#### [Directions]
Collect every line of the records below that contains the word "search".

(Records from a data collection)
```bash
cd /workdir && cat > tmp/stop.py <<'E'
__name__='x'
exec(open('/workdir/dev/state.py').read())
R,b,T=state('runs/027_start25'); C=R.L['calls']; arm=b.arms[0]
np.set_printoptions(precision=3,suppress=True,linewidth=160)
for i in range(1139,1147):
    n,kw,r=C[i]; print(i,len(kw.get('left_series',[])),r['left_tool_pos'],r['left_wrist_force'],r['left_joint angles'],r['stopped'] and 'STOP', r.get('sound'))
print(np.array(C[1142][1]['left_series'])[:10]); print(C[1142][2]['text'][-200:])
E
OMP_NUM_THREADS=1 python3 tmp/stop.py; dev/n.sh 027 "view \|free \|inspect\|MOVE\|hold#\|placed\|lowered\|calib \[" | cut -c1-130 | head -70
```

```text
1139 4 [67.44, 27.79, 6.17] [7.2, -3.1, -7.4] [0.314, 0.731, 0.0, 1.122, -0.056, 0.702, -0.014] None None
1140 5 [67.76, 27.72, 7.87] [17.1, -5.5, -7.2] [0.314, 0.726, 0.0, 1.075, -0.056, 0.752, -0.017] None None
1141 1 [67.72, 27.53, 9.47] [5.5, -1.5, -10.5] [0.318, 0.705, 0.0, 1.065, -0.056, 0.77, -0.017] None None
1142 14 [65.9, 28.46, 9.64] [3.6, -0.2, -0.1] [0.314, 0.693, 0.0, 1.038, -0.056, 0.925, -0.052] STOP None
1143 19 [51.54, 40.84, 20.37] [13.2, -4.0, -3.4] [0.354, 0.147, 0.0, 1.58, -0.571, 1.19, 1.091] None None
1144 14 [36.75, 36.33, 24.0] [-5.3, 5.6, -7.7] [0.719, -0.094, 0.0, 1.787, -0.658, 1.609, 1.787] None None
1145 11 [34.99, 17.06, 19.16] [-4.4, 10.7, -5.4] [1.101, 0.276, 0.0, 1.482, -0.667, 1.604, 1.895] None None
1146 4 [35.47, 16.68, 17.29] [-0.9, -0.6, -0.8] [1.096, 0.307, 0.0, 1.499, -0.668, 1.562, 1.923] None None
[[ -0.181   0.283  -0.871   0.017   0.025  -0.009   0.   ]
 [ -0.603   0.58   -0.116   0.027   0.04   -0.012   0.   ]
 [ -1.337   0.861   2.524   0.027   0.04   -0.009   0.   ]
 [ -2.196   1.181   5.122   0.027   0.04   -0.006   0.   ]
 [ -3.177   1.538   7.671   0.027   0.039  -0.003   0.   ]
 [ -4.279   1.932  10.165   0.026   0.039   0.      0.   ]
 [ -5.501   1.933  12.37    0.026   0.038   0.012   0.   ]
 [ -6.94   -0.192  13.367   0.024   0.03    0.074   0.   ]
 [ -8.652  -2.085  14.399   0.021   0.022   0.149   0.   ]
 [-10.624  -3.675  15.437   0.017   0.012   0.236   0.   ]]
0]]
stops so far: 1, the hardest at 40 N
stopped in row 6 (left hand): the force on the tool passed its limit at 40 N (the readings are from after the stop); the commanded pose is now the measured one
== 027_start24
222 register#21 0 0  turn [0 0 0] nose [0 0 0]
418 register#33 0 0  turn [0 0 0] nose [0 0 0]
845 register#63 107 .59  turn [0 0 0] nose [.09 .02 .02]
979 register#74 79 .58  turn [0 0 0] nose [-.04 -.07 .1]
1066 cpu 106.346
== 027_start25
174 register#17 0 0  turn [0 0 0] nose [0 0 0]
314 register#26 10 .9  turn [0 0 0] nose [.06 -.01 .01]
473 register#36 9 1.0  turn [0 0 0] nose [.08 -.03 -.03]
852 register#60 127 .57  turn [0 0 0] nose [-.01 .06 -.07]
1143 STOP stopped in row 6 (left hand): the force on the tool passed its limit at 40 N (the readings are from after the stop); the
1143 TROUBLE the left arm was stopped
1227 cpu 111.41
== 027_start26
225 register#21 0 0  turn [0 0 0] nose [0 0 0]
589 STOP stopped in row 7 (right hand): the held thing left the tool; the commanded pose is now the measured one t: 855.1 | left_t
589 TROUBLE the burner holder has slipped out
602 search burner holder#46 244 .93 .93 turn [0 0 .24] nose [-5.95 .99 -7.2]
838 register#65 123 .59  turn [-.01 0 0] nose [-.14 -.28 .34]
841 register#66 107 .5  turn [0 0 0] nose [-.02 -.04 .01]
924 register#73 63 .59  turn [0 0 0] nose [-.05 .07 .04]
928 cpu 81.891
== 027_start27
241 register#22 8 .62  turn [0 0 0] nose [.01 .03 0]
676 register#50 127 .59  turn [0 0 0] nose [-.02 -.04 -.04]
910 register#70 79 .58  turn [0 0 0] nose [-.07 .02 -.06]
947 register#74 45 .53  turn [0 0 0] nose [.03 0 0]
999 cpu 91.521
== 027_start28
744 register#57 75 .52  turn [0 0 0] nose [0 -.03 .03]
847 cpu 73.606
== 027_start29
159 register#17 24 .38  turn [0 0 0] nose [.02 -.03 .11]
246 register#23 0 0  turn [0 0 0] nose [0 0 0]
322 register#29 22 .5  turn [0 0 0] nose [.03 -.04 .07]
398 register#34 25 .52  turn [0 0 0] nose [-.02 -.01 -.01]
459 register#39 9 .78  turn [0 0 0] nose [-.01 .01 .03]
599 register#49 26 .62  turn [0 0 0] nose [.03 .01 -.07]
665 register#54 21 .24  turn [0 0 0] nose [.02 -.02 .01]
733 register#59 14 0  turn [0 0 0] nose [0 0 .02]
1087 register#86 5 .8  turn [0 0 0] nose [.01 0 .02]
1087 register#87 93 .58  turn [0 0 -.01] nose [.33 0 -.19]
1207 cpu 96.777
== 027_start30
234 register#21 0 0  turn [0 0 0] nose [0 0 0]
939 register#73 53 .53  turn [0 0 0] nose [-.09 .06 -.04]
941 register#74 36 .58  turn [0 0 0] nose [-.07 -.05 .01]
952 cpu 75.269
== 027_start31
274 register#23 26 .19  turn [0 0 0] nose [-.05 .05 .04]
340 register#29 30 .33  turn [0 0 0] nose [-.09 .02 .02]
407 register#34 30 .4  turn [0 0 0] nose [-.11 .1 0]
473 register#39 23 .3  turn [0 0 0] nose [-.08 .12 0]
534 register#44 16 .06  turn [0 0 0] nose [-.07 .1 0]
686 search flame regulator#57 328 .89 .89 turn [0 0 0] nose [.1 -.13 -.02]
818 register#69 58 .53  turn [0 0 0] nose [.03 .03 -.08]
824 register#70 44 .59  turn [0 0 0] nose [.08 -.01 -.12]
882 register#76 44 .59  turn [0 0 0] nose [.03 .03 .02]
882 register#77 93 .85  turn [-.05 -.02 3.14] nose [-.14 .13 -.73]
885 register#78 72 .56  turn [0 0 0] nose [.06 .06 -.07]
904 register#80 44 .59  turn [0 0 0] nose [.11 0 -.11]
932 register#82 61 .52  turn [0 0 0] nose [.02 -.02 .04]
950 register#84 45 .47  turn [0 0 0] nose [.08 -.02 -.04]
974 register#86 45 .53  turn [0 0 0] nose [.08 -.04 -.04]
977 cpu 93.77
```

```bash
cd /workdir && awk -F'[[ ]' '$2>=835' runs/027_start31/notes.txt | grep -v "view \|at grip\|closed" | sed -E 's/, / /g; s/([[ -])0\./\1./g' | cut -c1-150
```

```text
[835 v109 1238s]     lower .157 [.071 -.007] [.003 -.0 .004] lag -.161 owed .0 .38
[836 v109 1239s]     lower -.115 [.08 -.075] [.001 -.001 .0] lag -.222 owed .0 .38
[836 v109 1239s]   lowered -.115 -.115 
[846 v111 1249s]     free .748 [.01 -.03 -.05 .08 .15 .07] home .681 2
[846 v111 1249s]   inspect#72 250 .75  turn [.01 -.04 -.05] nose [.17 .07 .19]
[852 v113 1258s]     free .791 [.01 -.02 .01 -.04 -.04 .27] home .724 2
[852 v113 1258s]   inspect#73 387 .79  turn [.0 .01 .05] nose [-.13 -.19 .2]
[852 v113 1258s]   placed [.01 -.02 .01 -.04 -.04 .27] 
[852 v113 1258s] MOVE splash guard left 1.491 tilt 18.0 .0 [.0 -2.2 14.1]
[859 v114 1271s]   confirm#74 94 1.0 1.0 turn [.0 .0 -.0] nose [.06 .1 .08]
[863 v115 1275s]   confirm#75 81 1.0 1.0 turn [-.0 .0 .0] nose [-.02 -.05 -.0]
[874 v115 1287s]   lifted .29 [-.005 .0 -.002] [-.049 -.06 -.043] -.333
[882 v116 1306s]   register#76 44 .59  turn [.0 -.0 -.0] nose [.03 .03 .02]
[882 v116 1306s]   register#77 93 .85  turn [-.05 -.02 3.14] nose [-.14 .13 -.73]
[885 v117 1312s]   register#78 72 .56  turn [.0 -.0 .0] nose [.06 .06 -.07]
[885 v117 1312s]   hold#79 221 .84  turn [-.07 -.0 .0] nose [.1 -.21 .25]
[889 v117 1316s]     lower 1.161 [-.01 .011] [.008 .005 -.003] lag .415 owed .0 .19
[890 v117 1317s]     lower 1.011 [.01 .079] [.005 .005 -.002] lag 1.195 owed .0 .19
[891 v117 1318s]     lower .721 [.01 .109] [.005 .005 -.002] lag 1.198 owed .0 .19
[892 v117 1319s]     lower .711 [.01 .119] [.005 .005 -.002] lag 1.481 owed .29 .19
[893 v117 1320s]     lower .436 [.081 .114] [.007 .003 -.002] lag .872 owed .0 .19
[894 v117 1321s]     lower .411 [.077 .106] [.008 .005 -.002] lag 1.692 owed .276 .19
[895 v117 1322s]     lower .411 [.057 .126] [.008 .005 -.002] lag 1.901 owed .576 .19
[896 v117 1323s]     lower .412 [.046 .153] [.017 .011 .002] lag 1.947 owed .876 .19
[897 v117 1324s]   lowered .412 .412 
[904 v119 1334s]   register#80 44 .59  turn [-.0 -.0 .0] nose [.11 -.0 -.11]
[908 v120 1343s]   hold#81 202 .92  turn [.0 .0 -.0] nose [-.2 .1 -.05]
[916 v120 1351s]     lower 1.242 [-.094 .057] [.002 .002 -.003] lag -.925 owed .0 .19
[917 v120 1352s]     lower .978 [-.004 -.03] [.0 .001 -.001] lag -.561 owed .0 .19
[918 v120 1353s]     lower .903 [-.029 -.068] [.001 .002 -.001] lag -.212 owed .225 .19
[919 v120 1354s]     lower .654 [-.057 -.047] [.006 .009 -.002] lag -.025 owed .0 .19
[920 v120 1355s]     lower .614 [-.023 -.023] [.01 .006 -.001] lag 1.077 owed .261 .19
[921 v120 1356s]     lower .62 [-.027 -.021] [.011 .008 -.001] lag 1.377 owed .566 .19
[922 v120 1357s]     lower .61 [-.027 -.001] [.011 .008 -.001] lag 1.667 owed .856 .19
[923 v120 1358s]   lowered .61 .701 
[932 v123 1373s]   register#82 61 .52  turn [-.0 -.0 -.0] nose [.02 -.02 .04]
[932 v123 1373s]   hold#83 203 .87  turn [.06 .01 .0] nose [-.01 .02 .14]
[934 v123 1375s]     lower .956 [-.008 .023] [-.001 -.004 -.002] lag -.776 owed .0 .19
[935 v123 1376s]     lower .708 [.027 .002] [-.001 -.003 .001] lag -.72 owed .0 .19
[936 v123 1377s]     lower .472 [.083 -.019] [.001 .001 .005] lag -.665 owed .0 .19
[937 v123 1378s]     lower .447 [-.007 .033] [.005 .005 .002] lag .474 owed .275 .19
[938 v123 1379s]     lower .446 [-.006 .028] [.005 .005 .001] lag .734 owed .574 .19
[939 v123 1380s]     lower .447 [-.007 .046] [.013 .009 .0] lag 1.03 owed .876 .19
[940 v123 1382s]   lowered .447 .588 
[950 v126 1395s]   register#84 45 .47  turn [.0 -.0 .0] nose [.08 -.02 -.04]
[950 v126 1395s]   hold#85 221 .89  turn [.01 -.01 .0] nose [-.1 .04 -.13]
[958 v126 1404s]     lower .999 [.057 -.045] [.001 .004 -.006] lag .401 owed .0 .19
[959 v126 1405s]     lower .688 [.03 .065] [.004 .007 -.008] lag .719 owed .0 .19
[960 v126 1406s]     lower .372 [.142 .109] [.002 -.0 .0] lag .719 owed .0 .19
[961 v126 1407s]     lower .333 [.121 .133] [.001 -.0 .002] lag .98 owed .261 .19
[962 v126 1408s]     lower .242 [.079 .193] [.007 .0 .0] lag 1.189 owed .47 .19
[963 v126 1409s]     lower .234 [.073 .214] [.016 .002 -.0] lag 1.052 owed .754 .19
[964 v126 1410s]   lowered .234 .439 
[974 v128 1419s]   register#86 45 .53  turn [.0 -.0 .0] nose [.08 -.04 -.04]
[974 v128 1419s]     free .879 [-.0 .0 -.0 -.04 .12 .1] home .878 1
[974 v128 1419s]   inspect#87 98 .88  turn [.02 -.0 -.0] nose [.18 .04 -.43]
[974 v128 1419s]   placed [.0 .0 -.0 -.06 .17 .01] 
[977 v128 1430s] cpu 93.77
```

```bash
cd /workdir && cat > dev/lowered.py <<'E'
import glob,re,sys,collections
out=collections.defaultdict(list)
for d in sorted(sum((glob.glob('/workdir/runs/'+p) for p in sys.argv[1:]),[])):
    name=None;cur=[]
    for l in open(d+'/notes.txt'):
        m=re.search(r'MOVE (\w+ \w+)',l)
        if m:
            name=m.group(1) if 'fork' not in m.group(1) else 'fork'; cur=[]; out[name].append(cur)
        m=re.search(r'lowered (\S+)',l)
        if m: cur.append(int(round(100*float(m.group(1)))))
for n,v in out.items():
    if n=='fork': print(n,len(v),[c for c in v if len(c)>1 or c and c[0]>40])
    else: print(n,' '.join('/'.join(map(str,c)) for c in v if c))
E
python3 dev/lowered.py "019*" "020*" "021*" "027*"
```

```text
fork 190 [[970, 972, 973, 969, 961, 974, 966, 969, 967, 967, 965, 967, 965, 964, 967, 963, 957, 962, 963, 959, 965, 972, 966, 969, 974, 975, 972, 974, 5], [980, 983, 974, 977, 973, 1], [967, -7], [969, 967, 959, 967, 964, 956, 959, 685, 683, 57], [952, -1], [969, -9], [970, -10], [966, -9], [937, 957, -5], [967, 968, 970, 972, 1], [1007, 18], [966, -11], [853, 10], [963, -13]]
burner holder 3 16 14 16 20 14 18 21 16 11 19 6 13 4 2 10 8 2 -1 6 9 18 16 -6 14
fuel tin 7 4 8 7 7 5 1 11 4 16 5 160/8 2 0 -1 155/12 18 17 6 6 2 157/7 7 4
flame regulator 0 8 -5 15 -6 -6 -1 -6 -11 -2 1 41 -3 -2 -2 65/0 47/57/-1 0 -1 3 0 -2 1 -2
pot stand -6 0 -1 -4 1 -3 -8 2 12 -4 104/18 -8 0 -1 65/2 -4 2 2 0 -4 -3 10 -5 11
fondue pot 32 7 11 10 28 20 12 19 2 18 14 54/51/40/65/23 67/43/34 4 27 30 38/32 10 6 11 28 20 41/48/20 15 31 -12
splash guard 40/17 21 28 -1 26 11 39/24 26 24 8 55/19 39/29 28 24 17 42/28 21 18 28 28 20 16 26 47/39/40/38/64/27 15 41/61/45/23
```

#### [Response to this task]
602 search burner holder#46 244 .93 .93 turn [0 0 .24] nose [-5.95 .99 -7.2]
686 search flame regulator#57 328 .89 .89 turn [0 0 0] nose [.1 -.13 -.02]
        m=re.search(r'MOVE (\w+ \w+)',l)
        m=re.search(r'lowered (\S+)',l)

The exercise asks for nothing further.